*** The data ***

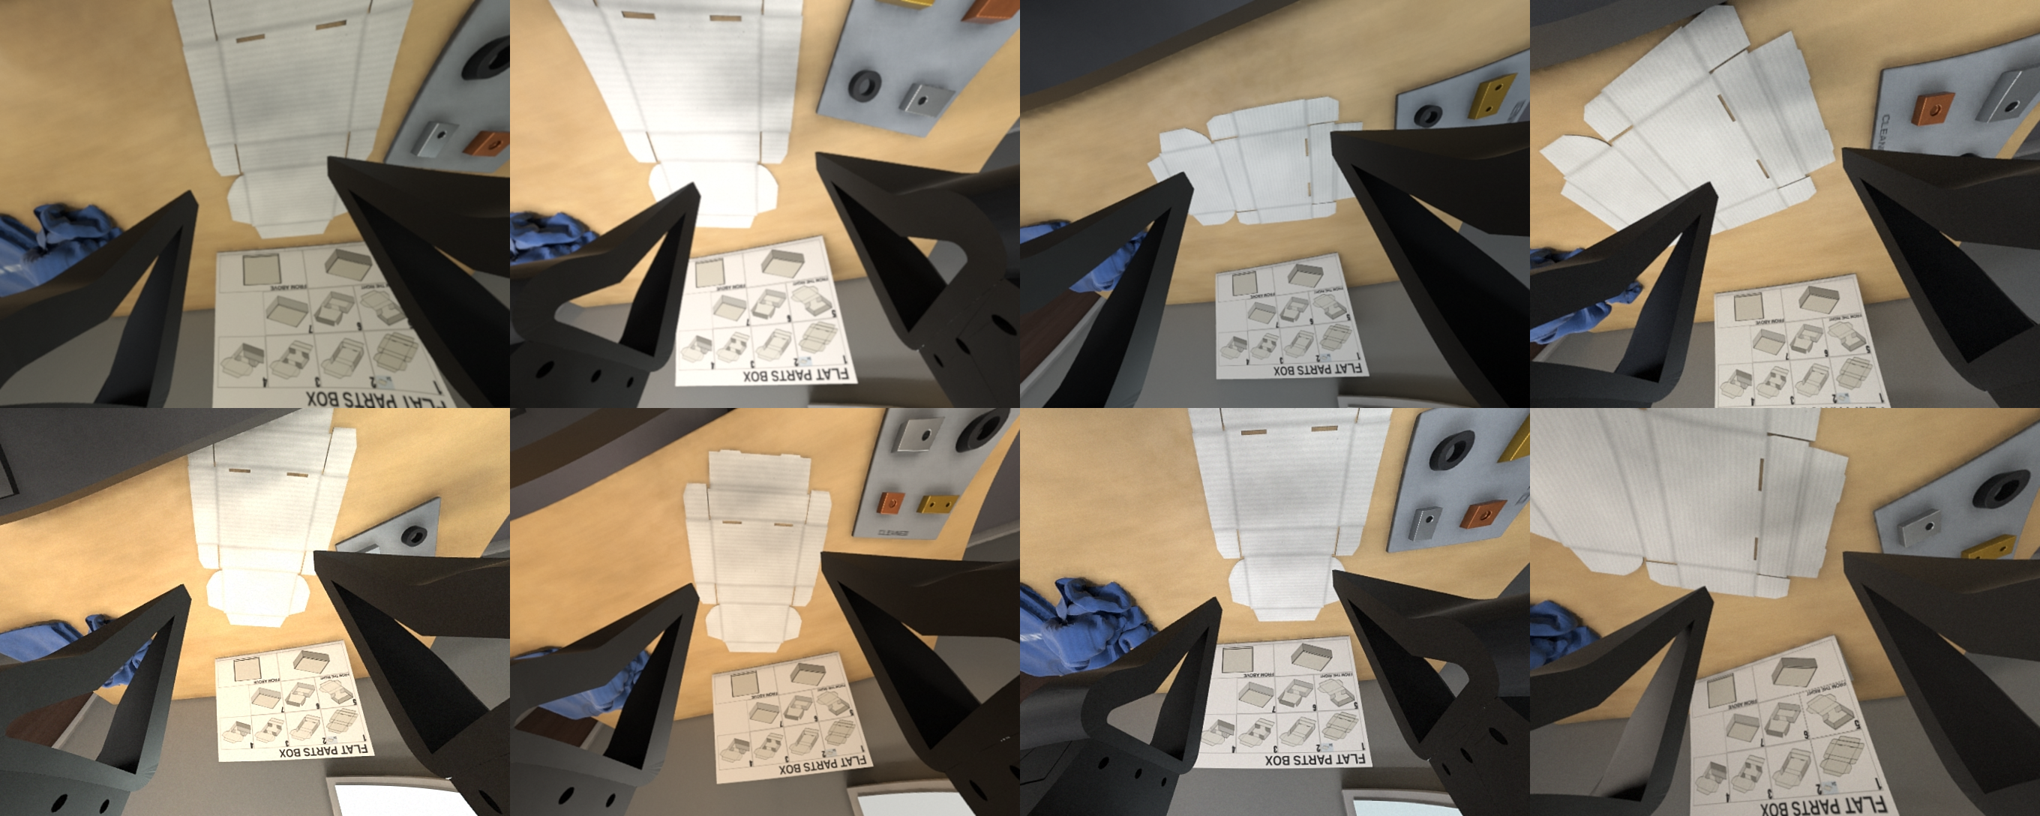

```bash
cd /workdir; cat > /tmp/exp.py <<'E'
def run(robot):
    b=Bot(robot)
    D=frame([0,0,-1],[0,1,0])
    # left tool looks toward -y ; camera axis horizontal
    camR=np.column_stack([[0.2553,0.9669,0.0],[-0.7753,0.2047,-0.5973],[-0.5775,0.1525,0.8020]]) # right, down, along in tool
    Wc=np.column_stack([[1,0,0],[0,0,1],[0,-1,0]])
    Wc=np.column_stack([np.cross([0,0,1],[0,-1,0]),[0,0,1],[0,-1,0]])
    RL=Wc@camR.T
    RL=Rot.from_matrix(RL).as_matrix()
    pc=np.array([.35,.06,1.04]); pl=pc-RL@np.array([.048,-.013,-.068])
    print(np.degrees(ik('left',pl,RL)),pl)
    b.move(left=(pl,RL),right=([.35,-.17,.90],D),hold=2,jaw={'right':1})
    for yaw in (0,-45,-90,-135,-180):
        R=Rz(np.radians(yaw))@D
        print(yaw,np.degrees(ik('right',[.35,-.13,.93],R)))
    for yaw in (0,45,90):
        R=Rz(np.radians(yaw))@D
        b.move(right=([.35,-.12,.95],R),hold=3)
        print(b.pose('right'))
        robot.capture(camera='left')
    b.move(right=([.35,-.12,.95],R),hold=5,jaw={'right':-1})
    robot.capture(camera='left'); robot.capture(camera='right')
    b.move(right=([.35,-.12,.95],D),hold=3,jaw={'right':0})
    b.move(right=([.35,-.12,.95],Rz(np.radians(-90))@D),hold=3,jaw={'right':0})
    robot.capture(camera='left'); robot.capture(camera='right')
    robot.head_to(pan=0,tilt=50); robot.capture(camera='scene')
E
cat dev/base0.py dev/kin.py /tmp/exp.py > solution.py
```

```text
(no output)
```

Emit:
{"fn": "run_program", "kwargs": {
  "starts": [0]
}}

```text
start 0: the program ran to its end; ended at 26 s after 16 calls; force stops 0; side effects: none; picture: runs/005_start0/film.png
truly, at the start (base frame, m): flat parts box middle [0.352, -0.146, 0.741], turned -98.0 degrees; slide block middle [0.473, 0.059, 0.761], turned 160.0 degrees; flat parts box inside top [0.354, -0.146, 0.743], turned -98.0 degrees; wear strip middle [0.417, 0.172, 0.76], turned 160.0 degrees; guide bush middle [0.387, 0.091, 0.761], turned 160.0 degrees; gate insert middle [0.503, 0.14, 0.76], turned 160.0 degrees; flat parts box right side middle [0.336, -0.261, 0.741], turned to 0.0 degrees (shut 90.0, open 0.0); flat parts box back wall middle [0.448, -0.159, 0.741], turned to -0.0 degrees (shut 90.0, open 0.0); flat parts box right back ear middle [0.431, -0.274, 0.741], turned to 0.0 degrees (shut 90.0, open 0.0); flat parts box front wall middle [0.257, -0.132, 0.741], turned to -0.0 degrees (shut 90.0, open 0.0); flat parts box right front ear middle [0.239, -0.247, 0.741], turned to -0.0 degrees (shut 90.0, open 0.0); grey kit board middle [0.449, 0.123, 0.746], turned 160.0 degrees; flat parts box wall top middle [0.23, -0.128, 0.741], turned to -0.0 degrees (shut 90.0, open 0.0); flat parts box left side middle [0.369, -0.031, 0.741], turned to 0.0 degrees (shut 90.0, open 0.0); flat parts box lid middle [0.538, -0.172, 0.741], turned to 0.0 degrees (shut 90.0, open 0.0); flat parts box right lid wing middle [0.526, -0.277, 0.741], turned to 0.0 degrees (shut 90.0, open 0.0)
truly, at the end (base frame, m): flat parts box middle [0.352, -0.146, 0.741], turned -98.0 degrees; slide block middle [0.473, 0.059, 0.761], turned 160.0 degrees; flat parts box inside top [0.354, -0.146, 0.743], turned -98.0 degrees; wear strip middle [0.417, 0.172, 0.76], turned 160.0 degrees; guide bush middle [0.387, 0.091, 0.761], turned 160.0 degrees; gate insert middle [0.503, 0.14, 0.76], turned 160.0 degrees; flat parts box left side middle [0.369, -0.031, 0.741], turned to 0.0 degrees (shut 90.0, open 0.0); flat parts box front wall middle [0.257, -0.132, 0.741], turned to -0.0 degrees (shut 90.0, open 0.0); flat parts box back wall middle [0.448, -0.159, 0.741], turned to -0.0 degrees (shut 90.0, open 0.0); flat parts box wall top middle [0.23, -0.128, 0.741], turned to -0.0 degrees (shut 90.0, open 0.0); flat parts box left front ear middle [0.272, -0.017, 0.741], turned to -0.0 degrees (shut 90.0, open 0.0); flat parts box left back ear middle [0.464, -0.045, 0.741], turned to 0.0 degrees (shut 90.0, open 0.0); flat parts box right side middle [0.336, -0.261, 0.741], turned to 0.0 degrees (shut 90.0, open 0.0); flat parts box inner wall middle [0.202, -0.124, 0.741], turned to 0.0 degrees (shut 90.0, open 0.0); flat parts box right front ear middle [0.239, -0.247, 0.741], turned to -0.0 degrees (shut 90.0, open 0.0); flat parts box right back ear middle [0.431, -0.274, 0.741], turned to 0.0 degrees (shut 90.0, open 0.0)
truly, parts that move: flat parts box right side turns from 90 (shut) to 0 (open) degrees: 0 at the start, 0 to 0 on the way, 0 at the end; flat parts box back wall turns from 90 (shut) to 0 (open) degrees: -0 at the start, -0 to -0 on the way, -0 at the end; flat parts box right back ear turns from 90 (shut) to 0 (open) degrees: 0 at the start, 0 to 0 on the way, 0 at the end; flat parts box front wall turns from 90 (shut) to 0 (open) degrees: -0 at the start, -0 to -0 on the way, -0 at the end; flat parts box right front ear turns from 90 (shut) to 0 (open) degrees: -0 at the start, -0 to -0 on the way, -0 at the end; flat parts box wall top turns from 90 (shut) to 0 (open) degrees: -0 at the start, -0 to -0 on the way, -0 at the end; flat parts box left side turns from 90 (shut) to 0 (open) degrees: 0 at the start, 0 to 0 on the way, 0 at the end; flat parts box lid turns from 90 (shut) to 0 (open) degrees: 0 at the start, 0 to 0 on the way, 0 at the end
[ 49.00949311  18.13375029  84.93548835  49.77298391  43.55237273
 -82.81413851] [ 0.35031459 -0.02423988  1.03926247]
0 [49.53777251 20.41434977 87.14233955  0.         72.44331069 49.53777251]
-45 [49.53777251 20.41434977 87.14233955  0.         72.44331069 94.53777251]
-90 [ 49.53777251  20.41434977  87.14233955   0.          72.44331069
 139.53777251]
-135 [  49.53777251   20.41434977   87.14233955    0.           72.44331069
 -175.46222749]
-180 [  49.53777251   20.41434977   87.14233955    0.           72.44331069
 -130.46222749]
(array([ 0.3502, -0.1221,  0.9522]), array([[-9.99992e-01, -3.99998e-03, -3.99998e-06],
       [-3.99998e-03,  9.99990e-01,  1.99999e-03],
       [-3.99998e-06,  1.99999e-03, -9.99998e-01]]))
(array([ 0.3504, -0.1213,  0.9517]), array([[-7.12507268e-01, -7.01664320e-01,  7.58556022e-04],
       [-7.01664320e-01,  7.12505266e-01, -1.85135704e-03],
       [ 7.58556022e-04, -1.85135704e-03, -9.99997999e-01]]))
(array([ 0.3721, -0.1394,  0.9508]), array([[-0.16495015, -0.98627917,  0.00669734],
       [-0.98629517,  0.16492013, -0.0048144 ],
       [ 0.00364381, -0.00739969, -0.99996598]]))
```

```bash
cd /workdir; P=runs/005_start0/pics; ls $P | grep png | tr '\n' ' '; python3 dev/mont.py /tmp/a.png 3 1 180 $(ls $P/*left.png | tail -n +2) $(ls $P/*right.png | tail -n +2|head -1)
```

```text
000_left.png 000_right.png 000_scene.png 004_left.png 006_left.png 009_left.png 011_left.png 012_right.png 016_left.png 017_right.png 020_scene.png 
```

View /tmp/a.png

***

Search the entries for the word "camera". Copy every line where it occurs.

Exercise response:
    # left tool looks toward -y ; camera axis horizontal
        robot.capture(camera='left')
    robot.capture(camera='left'); robot.capture(camera='right')
    robot.capture(camera='left'); robot.capture(camera='right')
    robot.head_to(pan=0,tilt=50); robot.capture(camera='scene')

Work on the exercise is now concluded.